Но сначала, в то лето 1599 года, Кемпу пришлось уйти. Возможно, в артистической, которая еще пахла свежей краской, было сказано немало язвительных слов и разыграно много необдуманных сцен. Кемп сказал, несомненно, что он занимался этой профессией еще до того, как большинство его собратьев появились на свет, а что касается самого Shakespaw, сына мясника с девизом «Не без горчицы», который добился успеха, разве не научил он его всему, что уже знал в то время, когда тот еще неумело латал пьесы для «слуг королевы»? Какая неблагодарность с их стороны, а уж от Shakebag особенно.

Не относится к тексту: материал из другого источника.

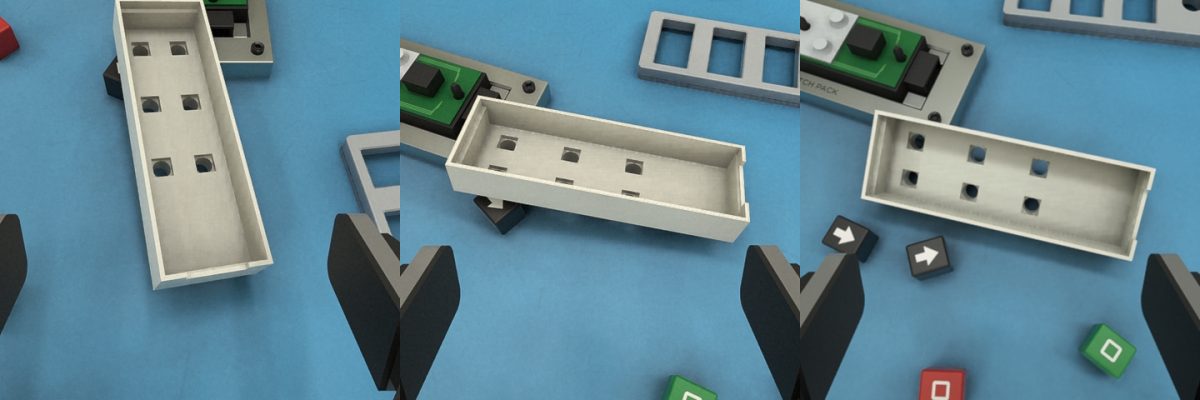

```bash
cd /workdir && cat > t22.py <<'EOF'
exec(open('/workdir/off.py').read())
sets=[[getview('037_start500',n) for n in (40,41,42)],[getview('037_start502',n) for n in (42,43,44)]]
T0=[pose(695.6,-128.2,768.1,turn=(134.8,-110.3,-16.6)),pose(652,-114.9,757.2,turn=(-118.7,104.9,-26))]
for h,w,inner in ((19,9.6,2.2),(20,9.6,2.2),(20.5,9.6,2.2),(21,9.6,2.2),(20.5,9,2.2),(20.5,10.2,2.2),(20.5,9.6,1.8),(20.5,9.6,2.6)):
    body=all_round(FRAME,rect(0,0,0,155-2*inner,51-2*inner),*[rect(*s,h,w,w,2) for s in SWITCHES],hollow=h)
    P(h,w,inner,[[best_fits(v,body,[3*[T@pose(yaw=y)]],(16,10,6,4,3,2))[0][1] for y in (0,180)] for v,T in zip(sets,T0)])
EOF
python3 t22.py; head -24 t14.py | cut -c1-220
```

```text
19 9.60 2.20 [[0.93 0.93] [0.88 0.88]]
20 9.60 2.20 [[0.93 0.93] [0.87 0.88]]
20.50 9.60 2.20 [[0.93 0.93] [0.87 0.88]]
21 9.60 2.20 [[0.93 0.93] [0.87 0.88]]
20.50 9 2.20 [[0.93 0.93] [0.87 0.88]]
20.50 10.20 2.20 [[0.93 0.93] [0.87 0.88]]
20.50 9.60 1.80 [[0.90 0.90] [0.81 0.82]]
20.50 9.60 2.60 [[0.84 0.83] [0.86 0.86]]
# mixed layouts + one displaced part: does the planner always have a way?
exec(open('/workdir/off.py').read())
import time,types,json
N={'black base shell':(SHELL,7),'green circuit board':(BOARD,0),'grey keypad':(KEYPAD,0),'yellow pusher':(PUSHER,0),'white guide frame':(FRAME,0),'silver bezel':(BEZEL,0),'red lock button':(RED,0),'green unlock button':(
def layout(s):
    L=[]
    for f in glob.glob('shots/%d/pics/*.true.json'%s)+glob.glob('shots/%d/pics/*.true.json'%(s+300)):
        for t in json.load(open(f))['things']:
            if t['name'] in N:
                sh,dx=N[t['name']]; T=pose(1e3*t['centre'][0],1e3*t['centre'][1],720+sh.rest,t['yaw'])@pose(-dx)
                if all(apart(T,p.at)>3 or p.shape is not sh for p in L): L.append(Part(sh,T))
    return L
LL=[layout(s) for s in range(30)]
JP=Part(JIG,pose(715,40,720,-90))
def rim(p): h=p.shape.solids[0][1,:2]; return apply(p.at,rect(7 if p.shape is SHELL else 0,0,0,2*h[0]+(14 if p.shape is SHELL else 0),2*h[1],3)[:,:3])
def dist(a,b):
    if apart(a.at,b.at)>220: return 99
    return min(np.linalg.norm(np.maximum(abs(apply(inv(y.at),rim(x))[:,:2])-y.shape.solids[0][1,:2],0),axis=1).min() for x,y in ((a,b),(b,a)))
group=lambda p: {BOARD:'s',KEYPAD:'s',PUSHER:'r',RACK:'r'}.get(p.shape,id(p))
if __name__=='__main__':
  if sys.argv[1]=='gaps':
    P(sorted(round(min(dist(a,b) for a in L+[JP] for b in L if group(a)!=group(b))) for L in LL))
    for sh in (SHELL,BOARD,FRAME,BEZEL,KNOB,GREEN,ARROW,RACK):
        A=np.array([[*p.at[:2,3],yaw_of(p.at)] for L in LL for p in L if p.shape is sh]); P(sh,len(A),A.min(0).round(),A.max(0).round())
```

Что ж, он будет рад избавиться от них, театр уже не тот, что был раньше, теперь все слова, слова, слова, бессмысленный набор слов и никакого почтения к музе импровизации. Кемп продал свою долю акций в «Глобусе» и ушел. Он планировал заняться чем-то таким, что принесло бы ему больше славы и богатства, чем накопленное за все время продолжительной службы в товариществе приверженных слову педантов, которые без конца повторяют имена поэтов вроде «Метаморфоза» и «Вигила». Кемп задумал протанцевать от Лондона до Нориджа, привязав к ногам мелодичные колокольчики, и разбогатеть, составив план книги (можно смело сказать, что он не сумел сделать этого) и позднее написав ее.
Книга была написана, и у нас она есть. (Вот если бы Шекспир написал книгу, такую неумную, каламбурную и саморазоблачительную.) Она называется «Девятидневное чудо Кемпа» и издана в 1600 году, в том году, когда «в сопровождении Томаса Стая, моего барабанщика, Уильяма Би, моего слуги, и Джорджа Спрета, моего помощника, не руководствуясь ничем иным, кроме собственной воли», этот «единственный исполнитель ваших мелодий и лучший танцор с привязанными к ногам колокольчиками между Сионом и Сарри резво прошагал с ними, как и обещал, девять дней между двумя городами, радостно встречаемый повсюду, кавалер Кемп, человек примечательный, как думали те, кто изгнал его, и особенно тот, кого он называл „мой славный Шейксбег“». Позднее он пытался танцевать в Европе, от Альп до Рима, но высокого старшину округа хея (старинного деревенского танца) не знали на континенте, и путешествие провалилось.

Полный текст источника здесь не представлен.